Althea Thauberger, "A Memory Lasts Forever," 2004, production stills, DVD installation.
Althea Thauberger: A Memory Lasts Forever, a co-production of the Berkeley Art Museum and Presentation House Gallery,
April 30-June 5, 2005, Presentation House Gallery, North Vancouver
July 14 - August 21, Art Gallery of Greater Victoria, Victoria
As part of the nationally touring Sobey Art Award exhibition.
Althea Thauberger began her art practice as a photographer and now produces primarily film and video. Born in 1970 in Saskatoon, she currently lives in Vancouver. Thauberger has exhibited extensively since graduating with an MFA from the University of Victoria in 2002, and she has already gained international critical acclaim. In 2004 she was one of five artists short-listed for the Sobey Art Award, the pre-eminent prize for young Canadian artists.

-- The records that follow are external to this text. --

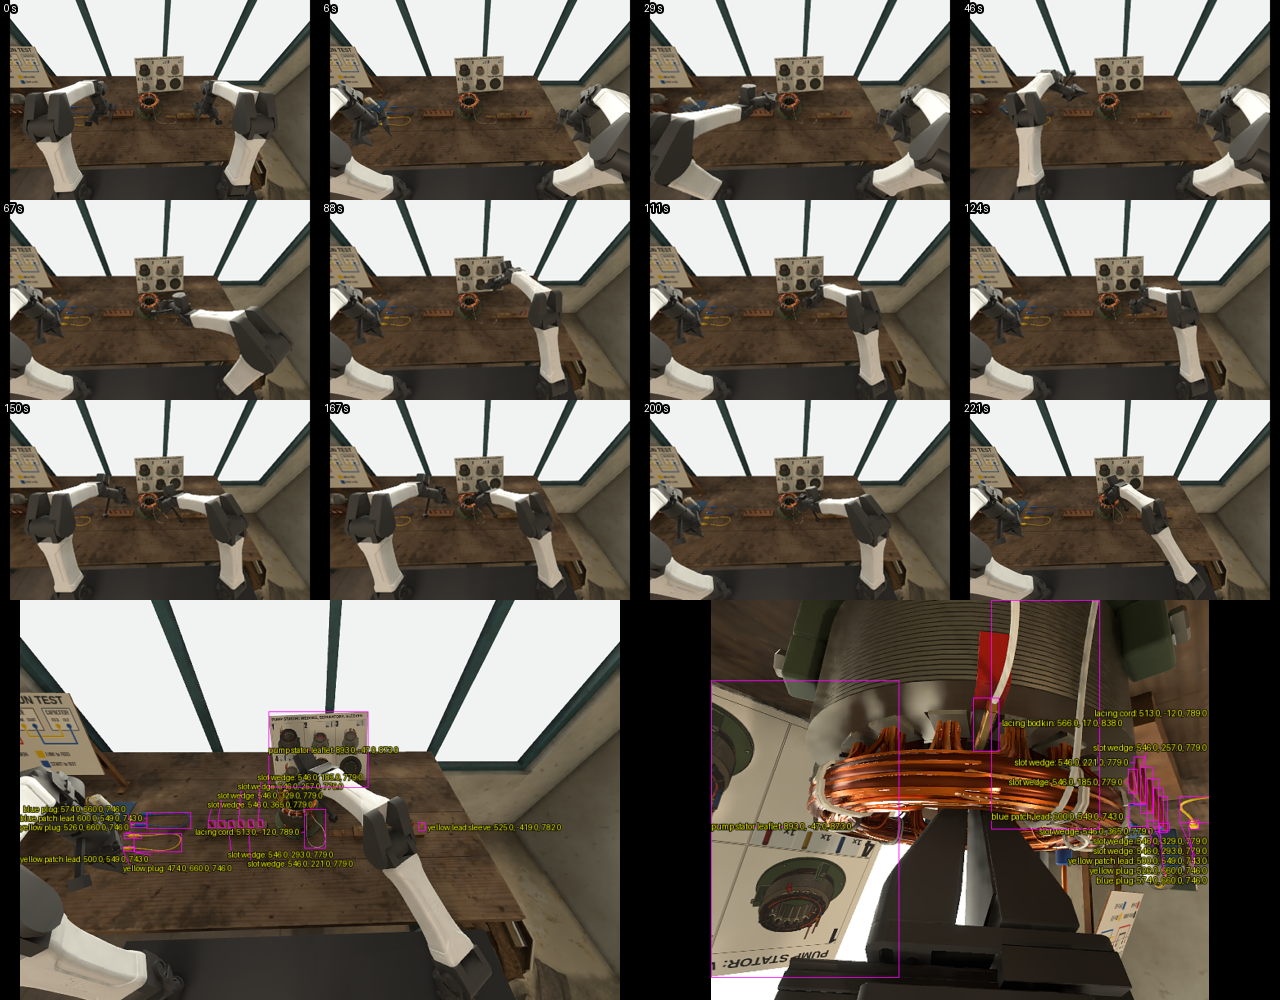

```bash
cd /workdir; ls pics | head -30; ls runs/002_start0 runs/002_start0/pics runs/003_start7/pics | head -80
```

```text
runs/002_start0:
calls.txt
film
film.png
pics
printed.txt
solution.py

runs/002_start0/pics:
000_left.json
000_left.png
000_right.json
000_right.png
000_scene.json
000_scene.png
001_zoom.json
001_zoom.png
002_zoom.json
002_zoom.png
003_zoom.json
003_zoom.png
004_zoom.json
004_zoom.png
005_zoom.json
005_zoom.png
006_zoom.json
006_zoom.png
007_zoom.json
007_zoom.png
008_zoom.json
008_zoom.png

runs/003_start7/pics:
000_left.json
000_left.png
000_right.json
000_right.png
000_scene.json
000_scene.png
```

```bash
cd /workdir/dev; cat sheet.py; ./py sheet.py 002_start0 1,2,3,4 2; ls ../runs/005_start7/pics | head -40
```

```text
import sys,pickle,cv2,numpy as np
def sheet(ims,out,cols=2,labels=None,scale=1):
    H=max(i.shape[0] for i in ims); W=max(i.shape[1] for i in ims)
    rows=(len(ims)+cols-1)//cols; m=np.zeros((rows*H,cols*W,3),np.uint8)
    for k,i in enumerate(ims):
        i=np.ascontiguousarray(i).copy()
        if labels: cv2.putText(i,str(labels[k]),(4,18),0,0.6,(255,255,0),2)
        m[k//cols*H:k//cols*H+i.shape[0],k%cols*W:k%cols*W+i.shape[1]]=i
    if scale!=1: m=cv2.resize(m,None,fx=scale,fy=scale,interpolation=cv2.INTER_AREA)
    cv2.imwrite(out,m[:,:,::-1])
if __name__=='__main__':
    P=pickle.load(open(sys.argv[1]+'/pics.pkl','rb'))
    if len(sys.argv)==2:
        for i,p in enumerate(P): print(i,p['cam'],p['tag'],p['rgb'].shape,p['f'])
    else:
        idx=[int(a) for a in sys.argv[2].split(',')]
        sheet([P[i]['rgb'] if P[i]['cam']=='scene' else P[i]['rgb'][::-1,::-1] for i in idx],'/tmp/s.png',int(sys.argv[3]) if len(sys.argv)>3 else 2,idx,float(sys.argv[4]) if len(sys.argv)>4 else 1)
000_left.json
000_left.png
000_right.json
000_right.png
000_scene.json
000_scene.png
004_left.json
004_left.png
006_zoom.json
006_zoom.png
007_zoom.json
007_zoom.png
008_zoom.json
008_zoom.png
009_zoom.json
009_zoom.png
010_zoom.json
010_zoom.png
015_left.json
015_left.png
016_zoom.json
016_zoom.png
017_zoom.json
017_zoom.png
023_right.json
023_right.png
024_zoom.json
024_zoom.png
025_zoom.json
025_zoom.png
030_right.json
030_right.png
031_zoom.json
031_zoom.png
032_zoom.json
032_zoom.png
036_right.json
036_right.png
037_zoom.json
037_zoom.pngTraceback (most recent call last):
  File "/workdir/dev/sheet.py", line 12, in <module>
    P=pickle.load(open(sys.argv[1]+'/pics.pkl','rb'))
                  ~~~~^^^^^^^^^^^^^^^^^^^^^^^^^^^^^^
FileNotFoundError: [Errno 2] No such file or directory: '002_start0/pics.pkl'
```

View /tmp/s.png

Thauberger’s artworks are often concerned with the social document and self expression, and allude to popular forms of music and drama. In addition to contemporary modes, her influences include the histories of painting and photography. Her portraits of social landscapes tend to locate people in natural settings, as in the recent work, Songstress, and a new project set in a remote wilderness community of tree-planters.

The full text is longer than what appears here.